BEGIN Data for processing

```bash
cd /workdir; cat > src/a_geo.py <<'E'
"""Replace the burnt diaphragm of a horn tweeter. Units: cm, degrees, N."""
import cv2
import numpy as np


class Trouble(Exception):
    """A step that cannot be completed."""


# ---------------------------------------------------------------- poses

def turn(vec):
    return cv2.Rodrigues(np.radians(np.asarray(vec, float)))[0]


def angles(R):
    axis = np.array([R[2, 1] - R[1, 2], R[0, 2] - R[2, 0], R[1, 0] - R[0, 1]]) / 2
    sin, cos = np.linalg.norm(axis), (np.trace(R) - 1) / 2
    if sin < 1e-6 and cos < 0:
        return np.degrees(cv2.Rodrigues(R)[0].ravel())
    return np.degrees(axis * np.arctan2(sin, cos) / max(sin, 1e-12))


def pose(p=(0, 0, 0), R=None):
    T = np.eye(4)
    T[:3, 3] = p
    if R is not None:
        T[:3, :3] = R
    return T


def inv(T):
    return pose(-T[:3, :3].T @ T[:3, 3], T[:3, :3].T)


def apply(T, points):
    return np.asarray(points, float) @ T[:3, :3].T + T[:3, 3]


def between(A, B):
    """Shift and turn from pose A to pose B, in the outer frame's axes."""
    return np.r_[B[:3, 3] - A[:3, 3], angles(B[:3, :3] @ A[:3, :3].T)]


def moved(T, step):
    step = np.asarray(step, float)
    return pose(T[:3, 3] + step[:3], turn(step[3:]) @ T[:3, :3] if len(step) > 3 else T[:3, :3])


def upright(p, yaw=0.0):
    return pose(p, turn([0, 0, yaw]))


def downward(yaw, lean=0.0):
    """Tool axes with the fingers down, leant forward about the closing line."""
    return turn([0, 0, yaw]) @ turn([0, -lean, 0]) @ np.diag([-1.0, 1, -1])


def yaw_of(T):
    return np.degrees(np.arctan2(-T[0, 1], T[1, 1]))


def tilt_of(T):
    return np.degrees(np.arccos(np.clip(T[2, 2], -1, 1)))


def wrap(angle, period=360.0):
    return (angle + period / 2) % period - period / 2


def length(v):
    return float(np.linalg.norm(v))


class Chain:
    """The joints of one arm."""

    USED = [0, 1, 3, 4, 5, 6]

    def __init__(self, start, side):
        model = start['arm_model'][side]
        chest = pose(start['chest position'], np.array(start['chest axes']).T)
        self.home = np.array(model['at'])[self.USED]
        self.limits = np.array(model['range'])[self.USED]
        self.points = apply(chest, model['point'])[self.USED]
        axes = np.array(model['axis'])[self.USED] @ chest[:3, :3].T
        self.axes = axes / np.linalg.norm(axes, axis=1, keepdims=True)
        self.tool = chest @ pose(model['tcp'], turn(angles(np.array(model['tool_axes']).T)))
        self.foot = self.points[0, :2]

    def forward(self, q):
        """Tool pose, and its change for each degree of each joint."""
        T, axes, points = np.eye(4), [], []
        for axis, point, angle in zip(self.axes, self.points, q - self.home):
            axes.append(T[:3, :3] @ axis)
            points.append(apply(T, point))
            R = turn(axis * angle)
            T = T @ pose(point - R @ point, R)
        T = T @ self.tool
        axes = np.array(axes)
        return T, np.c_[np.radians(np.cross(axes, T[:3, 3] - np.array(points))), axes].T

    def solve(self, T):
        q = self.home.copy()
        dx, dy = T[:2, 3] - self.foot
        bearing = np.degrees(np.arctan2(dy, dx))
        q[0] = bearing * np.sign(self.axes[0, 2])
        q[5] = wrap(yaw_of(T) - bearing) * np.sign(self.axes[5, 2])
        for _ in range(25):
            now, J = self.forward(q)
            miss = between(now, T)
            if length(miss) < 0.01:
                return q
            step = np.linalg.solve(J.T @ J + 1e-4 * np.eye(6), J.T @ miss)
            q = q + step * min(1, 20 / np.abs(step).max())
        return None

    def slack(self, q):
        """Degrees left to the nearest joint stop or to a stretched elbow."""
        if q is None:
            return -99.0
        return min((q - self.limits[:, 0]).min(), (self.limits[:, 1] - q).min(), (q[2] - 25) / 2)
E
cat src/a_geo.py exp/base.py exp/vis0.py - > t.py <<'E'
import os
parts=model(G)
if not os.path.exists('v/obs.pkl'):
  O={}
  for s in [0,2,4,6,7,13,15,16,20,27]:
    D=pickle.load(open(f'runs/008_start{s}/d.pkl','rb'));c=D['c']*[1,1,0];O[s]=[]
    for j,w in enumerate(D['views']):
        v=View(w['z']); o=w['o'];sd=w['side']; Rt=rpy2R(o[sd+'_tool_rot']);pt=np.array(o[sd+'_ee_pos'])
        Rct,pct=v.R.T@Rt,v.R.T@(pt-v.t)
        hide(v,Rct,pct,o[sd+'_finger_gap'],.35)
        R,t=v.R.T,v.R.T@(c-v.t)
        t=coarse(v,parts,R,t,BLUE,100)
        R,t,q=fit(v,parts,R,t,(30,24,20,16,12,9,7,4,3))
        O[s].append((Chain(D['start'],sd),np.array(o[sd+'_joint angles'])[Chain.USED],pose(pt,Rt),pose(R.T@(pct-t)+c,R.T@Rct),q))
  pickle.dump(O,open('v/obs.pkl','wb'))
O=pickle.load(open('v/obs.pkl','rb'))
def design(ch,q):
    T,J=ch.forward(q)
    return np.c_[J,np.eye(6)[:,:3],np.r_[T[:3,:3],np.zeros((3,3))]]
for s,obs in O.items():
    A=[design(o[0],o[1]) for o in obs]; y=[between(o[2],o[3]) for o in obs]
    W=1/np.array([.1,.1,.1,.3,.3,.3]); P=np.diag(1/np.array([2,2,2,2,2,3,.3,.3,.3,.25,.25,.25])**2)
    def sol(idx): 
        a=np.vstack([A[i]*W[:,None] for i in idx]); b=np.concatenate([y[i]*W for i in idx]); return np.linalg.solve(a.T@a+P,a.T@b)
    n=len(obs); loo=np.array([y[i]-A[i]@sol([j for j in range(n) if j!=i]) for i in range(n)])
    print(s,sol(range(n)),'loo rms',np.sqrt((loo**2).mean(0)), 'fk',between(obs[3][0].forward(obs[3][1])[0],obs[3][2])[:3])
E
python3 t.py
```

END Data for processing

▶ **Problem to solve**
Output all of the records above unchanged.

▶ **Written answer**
```bash
cd /workdir; cat > src/a_geo.py <<'E'
"""Replace the burnt diaphragm of a horn tweeter. Units: cm, degrees, N."""
import cv2
import numpy as np


class Trouble(Exception):
    """A step that cannot be completed."""


# ---------------------------------------------------------------- poses

def turn(vec):
    return cv2.Rodrigues(np.radians(np.asarray(vec, float)))[0]


def angles(R):
    axis = np.array([R[2, 1] - R[1, 2], R[0, 2] - R[2, 0], R[1, 0] - R[0, 1]]) / 2
    sin, cos = np.linalg.norm(axis), (np.trace(R) - 1) / 2
    if sin < 1e-6 and cos < 0:
        return np.degrees(cv2.Rodrigues(R)[0].ravel())
    return np.degrees(axis * np.arctan2(sin, cos) / max(sin, 1e-12))


def pose(p=(0, 0, 0), R=None):
    T = np.eye(4)
    T[:3, 3] = p
    if R is not None:
        T[:3, :3] = R
    return T


def inv(T):
    return pose(-T[:3, :3].T @ T[:3, 3], T[:3, :3].T)


def apply(T, points):
    return np.asarray(points, float) @ T[:3, :3].T + T[:3, 3]


def between(A, B):
    """Shift and turn from pose A to pose B, in the outer frame's axes."""
    return np.r_[B[:3, 3] - A[:3, 3], angles(B[:3, :3] @ A[:3, :3].T)]


def moved(T, step):
    step = np.asarray(step, float)
    return pose(T[:3, 3] + step[:3], turn(step[3:]) @ T[:3, :3] if len(step) > 3 else T[:3, :3])


def upright(p, yaw=0.0):
    return pose(p, turn([0, 0, yaw]))


def downward(yaw, lean=0.0):
    """Tool axes with the fingers down, leant forward about the closing line."""
    return turn([0, 0, yaw]) @ turn([0, -lean, 0]) @ np.diag([-1.0, 1, -1])


def yaw_of(T):
    return np.degrees(np.arctan2(-T[0, 1], T[1, 1]))


def tilt_of(T):
    return np.degrees(np.arccos(np.clip(T[2, 2], -1, 1)))


def wrap(angle, period=360.0):
    return (angle + period / 2) % period - period / 2


def length(v):
    return float(np.linalg.norm(v))


class Chain:
    """The joints of one arm."""

    USED = [0, 1, 3, 4, 5, 6]

    def __init__(self, start, side):
        model = start['arm_model'][side]
        chest = pose(start['chest position'], np.array(start['chest axes']).T)
        self.home = np.array(model['at'])[self.USED]
        self.limits = np.array(model['range'])[self.USED]
        self.points = apply(chest, model['point'])[self.USED]
        axes = np.array(model['axis'])[self.USED] @ chest[:3, :3].T
        self.axes = axes / np.linalg.norm(axes, axis=1, keepdims=True)
        self.tool = chest @ pose(model['tcp'], turn(angles(np.array(model['tool_axes']).T)))
        self.foot = self.points[0, :2]

    def forward(self, q):
        """Tool pose, and its change for each degree of each joint."""
        T, axes, points = np.eye(4), [], []
        for axis, point, angle in zip(self.axes, self.points, q - self.home):
            axes.append(T[:3, :3] @ axis)
            points.append(apply(T, point))
            R = turn(axis * angle)
            T = T @ pose(point - R @ point, R)
        T = T @ self.tool
        axes = np.array(axes)
        return T, np.c_[np.radians(np.cross(axes, T[:3, 3] - np.array(points))), axes].T

    def solve(self, T):
        q = self.home.copy()
        dx, dy = T[:2, 3] - self.foot
        bearing = np.degrees(np.arctan2(dy, dx))
        q[0] = bearing * np.sign(self.axes[0, 2])
        q[5] = wrap(yaw_of(T) - bearing) * np.sign(self.axes[5, 2])
        for _ in range(25):
            now, J = self.forward(q)
            miss = between(now, T)
            if length(miss) < 0.01:
                return q
            step = np.linalg.solve(J.T @ J + 1e-4 * np.eye(6), J.T @ miss)
            q = q + step * min(1, 20 / np.abs(step).max())
        return None

    def slack(self, q):
        """Degrees left to the nearest joint stop or to a stretched elbow."""
        if q is None:
            return -99.0
        return min((q - self.limits[:, 0]).min(), (self.limits[:, 1] - q).min(), (q[2] - 25) / 2)
E
cat src/a_geo.py exp/base.py exp/vis0.py - > t.py <<'E'
import os
parts=model(G)
if not os.path.exists('v/obs.pkl'):
  O={}
  for s in [0,2,4,6,7,13,15,16,20,27]:
    D=pickle.load(open(f'runs/008_start{s}/d.pkl','rb'));c=D['c']*[1,1,0];O[s]=[]
    for j,w in enumerate(D['views']):
        v=View(w['z']); o=w['o'];sd=w['side']; Rt=rpy2R(o[sd+'_tool_rot']);pt=np.array(o[sd+'_ee_pos'])
        Rct,pct=v.R.T@Rt,v.R.T@(pt-v.t)
        hide(v,Rct,pct,o[sd+'_finger_gap'],.35)
        R,t=v.R.T,v.R.T@(c-v.t)
        t=coarse(v,parts,R,t,BLUE,100)
        R,t,q=fit(v,parts,R,t,(30,24,20,16,12,9,7,4,3))
        O[s].append((Chain(D['start'],sd),np.array(o[sd+'_joint angles'])[Chain.USED],pose(pt,Rt),pose(R.T@(pct-t)+c,R.T@Rct),q))
  pickle.dump(O,open('v/obs.pkl','wb'))
O=pickle.load(open('v/obs.pkl','rb'))
def design(ch,q):
    T,J=ch.forward(q)
    return np.c_[J,np.eye(6)[:,:3],np.r_[T[:3,:3],np.zeros((3,3))]]
for s,obs in O.items():
    A=[design(o[0],o[1]) for o in obs]; y=[between(o[2],o[3]) for o in obs]
    W=1/np.array([.1,.1,.1,.3,.3,.3]); P=np.diag(1/np.array([2,2,2,2,2,3,.3,.3,.3,.25,.25,.25])**2)
    def sol(idx): 
        a=np.vstack([A[i]*W[:,None] for i in idx]); b=np.concatenate([y[i]*W for i in idx]); return np.linalg.solve(a.T@a+P,a.T@b)
    n=len(obs); loo=np.array([y[i]-A[i]@sol([j for j in range(n) if j!=i]) for i in range(n)])
    print(s,sol(range(n)),'loo rms',np.sqrt((loo**2).mean(0)), 'fk',between(obs[3][0].forward(obs[3][1])[0],obs[3][2])[:3])
E
python3 t.py
```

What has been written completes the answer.